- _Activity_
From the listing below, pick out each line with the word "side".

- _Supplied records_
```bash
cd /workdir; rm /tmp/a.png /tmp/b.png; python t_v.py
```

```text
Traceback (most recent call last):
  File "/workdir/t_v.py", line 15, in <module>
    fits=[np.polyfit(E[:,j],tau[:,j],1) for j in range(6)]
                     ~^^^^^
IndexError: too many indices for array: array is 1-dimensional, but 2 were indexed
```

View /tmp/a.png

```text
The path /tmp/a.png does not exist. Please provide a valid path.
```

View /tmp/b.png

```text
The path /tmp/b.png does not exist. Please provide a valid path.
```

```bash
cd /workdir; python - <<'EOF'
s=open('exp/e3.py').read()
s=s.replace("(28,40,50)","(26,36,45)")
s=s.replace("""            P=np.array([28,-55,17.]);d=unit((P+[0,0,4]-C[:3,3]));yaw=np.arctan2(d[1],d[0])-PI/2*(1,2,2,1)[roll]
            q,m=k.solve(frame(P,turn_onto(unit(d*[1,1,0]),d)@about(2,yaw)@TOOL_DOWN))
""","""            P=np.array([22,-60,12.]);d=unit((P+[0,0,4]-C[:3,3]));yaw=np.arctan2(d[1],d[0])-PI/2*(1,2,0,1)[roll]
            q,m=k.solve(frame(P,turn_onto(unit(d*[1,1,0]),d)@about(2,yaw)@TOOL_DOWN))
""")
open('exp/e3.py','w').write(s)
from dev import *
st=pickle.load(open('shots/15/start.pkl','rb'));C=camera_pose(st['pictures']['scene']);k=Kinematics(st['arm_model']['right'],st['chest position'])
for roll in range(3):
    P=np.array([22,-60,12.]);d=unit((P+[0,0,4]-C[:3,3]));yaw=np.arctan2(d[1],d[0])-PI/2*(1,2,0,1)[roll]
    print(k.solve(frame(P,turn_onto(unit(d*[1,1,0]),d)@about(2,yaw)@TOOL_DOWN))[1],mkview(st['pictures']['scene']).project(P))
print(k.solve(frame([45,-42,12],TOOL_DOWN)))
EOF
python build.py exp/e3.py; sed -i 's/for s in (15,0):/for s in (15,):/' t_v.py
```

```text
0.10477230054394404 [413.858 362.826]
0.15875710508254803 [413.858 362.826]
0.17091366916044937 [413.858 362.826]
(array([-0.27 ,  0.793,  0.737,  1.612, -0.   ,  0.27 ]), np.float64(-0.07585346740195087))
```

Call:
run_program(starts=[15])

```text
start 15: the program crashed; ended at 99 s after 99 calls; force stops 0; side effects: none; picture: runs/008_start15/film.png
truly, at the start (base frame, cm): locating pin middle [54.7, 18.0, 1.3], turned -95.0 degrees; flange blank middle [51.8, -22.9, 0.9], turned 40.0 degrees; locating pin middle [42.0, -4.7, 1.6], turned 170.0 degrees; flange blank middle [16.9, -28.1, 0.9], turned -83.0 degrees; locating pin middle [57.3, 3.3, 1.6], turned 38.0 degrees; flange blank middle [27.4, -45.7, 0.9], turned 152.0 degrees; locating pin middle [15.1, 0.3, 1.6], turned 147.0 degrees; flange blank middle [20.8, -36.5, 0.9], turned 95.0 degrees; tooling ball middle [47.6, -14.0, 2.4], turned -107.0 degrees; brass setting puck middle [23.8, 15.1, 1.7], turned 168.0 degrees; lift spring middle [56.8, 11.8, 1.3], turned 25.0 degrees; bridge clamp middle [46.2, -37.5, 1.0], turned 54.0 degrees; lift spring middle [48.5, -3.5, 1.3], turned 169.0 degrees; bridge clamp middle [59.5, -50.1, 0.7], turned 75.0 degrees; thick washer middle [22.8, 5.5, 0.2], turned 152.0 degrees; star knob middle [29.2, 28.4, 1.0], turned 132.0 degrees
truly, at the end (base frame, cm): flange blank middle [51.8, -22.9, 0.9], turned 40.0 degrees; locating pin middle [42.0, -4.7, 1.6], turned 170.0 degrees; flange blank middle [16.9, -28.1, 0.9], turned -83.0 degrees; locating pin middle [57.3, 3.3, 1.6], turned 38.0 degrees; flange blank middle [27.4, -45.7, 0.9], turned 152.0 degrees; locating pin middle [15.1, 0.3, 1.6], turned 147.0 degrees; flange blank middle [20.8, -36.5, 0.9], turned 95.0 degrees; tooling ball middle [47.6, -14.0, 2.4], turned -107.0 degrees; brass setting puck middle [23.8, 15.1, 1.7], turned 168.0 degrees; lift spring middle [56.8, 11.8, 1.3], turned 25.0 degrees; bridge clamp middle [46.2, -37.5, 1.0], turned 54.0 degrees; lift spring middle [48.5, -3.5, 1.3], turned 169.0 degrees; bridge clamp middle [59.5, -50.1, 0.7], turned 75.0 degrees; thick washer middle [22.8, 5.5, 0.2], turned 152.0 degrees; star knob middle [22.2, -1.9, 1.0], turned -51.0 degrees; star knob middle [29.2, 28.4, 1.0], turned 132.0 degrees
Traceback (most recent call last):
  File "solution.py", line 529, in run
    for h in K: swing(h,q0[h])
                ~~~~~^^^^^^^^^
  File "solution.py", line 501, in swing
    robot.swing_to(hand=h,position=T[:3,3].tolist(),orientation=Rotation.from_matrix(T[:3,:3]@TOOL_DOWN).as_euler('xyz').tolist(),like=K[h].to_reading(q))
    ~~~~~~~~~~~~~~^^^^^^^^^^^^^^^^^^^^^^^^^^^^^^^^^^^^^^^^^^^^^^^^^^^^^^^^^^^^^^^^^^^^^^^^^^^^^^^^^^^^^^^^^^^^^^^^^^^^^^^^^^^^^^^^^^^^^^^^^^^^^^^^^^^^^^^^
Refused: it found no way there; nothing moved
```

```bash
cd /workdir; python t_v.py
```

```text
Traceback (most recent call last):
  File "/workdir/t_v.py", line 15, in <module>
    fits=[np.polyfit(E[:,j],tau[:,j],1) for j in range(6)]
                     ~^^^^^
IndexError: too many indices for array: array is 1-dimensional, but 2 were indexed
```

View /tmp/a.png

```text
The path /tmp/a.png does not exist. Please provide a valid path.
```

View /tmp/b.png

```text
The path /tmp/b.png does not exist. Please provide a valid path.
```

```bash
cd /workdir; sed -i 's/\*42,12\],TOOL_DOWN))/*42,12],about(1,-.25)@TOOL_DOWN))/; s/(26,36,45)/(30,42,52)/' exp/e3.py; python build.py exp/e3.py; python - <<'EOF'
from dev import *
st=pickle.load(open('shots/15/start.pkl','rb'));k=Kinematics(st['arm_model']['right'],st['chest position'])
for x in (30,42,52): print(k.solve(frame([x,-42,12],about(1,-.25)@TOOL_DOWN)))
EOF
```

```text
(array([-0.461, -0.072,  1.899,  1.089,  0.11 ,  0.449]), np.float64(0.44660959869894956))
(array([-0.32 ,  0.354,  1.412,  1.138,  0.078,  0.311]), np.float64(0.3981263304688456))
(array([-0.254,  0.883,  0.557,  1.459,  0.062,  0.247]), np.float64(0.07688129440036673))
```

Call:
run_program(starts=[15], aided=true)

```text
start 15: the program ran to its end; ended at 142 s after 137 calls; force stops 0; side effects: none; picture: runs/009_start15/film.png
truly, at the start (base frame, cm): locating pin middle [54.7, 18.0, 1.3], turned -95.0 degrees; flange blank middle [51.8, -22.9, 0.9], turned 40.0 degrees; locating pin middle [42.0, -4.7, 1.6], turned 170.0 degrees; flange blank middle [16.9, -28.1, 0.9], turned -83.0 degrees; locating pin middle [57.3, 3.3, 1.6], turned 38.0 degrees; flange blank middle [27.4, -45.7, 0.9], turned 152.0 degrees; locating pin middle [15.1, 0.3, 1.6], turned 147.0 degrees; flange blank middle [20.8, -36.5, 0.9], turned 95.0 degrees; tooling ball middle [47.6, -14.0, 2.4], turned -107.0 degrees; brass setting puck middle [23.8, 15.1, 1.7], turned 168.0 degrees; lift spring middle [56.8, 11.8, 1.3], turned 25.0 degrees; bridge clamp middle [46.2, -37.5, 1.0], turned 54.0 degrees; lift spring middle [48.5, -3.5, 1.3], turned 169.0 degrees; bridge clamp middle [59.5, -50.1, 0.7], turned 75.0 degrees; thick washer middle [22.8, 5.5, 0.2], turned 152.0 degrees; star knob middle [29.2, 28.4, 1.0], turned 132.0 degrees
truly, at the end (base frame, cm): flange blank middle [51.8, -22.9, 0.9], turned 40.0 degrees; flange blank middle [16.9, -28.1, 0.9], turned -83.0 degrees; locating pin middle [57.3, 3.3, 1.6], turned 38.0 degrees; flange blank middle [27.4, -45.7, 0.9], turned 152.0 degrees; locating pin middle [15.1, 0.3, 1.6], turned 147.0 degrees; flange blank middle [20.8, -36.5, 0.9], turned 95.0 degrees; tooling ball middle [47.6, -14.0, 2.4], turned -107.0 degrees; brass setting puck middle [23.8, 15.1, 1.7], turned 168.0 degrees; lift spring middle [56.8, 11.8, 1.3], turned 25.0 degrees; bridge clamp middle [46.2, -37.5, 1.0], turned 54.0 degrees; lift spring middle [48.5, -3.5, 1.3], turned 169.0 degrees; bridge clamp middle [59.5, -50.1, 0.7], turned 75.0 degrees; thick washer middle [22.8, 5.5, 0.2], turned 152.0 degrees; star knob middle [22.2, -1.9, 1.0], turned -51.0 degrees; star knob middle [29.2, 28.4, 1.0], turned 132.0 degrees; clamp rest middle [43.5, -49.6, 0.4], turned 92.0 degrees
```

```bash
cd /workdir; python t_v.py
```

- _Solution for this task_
start 15: the program crashed; ended at 99 s after 99 calls; force stops 0; side effects: none; picture: runs/008_start15/film.png
start 15: the program ran to its end; ended at 142 s after 137 calls; force stops 0; side effects: none; picture: runs/009_start15/film.png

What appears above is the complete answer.